Vale ressaltar a importância na implantação de um monitoramento intensivo e constante nesta bacia e em outras bacias representativas, concomitante às medidas de controle adotadas, para dimensionamento do problema e avaliação da eficácia das ações empreendidas, subsidiando o planejamento dos futuros programas de despoluição das bacias da cidade. Por se tratar de correções em um sistema já existente, a especificidade de cada impacto possui características de difícil diagnóstico causado pela interferência de diversos fatores, tanto estruturais (interferências), como não estruturais (ambiente social). Isto posto, recomenda-se que todas as fases do projeto sejam tratadas por especialistas, com análises e vistorias pontuais em todas as ações, desde o planejamento até a vistoria final da obra.

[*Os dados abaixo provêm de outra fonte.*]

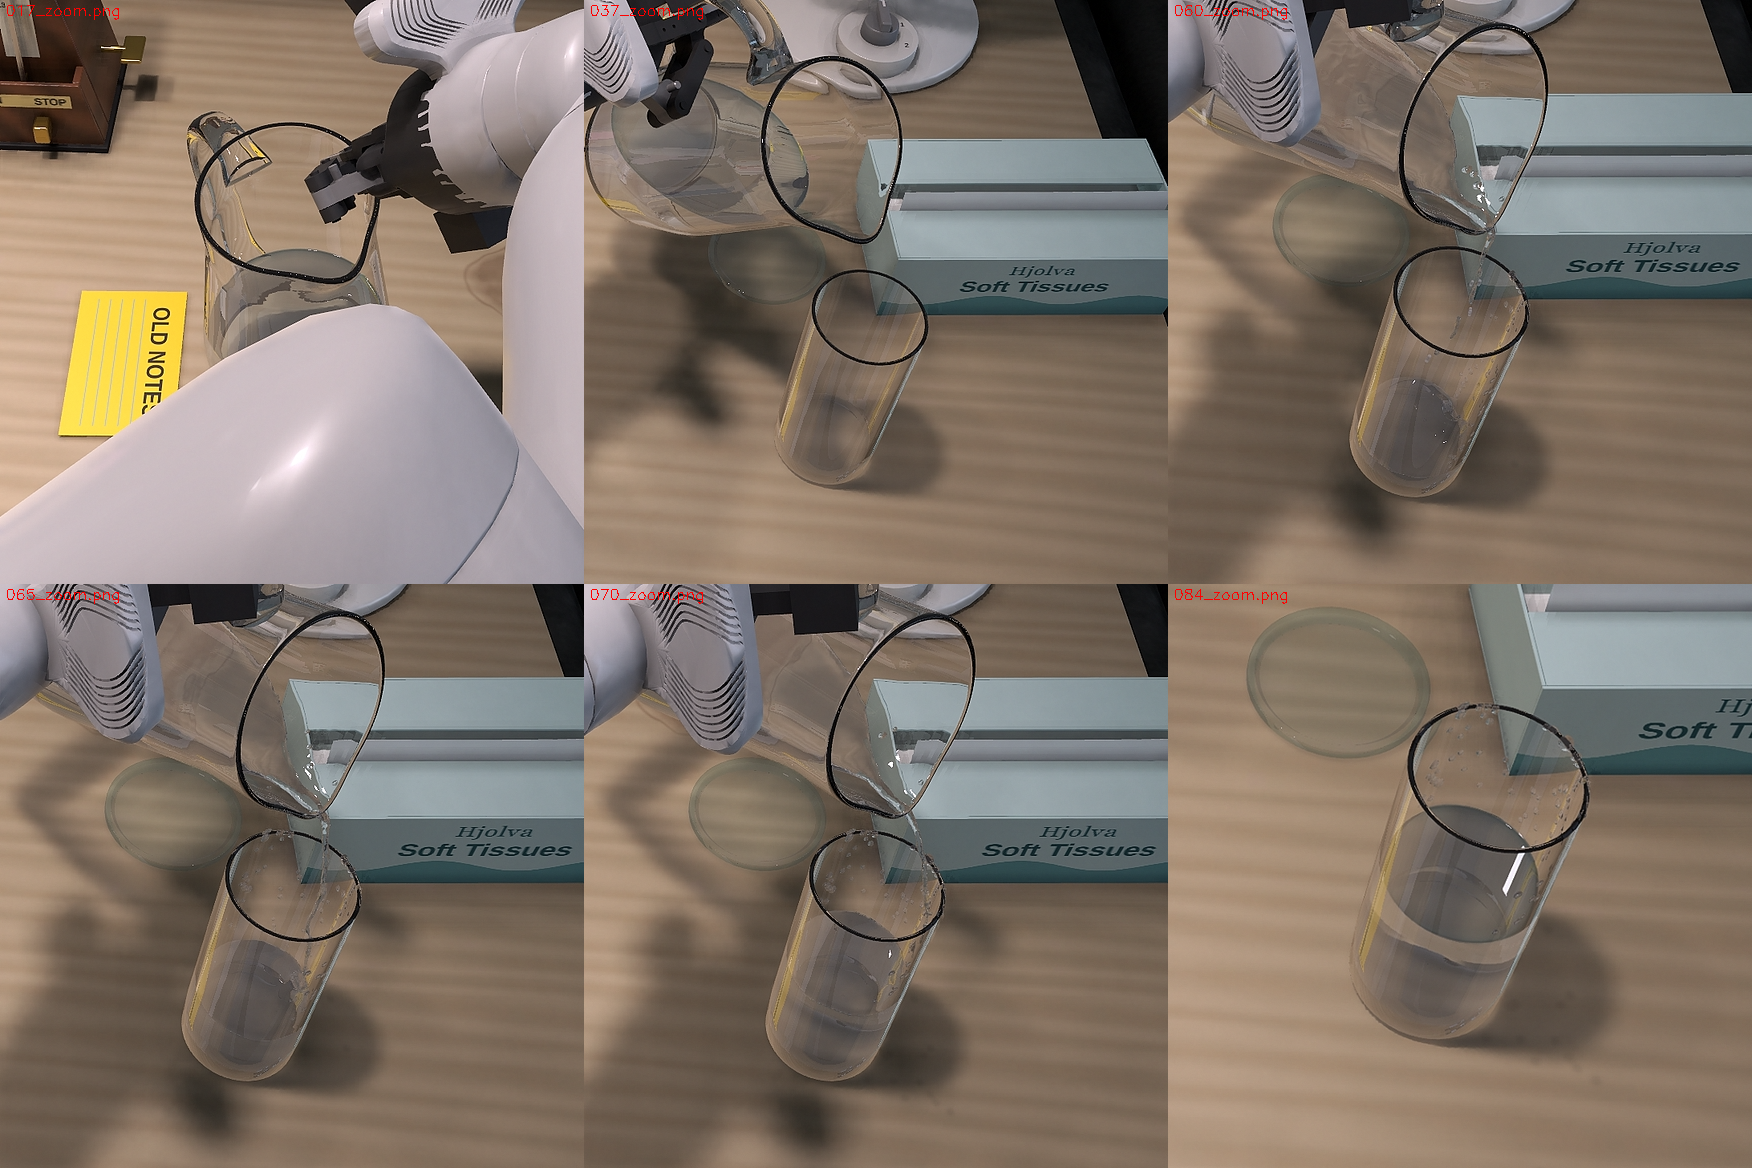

Considerando que a população, mesmo que indiretamente, gera todas as ações públicas, as mesmas ao serem desenvolvidas e implantadas, devem ser divulgadas de forma direta a toda a população, com o objetivo de envolvê-la e torná-la responsável.

CONSIDERAÇÕES FINAIS

Com a simplicidade das ações implementadas na sub-bacia do córrego Carajás e os resultados alcançados, com foco em objetivos bem definidos, determinação e dedicação, se a mesma linha for aplicada nas outras subbacias do município de São Paulo, pode-se em tempo pré-definido facilitar e otimizar a despoluição do Rio Tietê.

REFERÊNCIAS BIBLIOGRÁFICAS

MASSONE, G. Belatti, S.R., MARTINS, L. G., LIMA, U.R. - Estudo para Adequação do Sistema de Esgotamento Sanitário em Sub-Bacias Individualizadas - Bacia do Mandaqui. [TCC - FSP - USP]. Trabalho de conclusão do curso de Especialização em Engenharia de Saneamento Básico. São Paulo; 2003.

Sabesp. Planos Integrados Regionais. São Paulo; 2000.

PMSP. Plano Diretor Estratégico do Município de São Paulo. São Paulo; 2002.

Sabesp. Otimização de Rede Coletora da Bacia TO-20 à TC-28 - Contrato ME 9.193/00.São Paulo; 2002.

SMA e Cetesb. Avaliação da poluição por fontes difusas afluentes ao reservatório Guarapiranga - Relatório Síntese. São Paulo; 1998.